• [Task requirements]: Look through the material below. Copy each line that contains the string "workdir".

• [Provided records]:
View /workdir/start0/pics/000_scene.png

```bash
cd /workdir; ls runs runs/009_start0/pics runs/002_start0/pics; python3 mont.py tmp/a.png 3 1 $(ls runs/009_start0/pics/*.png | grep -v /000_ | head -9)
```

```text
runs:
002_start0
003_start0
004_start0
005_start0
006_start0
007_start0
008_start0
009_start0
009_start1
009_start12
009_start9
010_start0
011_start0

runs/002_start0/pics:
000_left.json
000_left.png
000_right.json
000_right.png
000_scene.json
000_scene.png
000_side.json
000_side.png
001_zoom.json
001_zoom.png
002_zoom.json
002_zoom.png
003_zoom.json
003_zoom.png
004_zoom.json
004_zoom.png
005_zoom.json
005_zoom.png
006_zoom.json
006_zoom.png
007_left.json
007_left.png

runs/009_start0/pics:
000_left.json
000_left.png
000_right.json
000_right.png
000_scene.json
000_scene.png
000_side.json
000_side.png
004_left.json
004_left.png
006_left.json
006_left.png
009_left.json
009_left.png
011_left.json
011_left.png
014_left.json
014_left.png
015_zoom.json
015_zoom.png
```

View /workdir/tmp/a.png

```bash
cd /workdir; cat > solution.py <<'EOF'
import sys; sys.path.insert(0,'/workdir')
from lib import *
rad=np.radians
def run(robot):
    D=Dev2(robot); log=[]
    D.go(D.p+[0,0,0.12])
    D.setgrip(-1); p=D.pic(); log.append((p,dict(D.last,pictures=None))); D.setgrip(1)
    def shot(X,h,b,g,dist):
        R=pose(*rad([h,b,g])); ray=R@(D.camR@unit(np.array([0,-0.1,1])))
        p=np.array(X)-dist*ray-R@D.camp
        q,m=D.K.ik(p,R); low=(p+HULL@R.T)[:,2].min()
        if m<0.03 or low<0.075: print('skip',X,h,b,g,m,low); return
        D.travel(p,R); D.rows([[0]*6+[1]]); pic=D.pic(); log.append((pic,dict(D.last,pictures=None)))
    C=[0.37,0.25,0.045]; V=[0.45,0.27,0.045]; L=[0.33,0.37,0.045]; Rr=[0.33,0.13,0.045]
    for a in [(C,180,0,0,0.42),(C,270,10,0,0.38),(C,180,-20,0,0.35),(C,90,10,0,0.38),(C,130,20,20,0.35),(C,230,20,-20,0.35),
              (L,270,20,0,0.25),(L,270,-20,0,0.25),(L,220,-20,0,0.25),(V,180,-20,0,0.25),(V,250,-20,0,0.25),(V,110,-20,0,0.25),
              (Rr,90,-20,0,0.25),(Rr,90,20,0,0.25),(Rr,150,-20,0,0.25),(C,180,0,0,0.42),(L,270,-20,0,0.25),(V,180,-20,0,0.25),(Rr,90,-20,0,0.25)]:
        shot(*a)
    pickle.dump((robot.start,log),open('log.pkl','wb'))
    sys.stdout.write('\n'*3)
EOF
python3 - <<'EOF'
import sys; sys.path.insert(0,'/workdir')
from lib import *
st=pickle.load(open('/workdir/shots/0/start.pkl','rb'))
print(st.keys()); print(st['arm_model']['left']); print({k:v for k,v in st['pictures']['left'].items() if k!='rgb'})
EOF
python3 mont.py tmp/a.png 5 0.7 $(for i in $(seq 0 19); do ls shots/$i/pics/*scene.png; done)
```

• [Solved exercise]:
View /workdir/start0/pics/000_scene.png
cd /workdir; ls runs runs/009_start0/pics runs/002_start0/pics; python3 mont.py tmp/a.png 3 1 $(ls runs/009_start0/pics/*.png | grep -v /000_ | head -9)
View /workdir/tmp/a.png
cd /workdir; cat > solution.py <<'EOF'
import sys; sys.path.insert(0,'/workdir')
import sys; sys.path.insert(0,'/workdir')
st=pickle.load(open('/workdir/shots/0/start.pkl','rb'))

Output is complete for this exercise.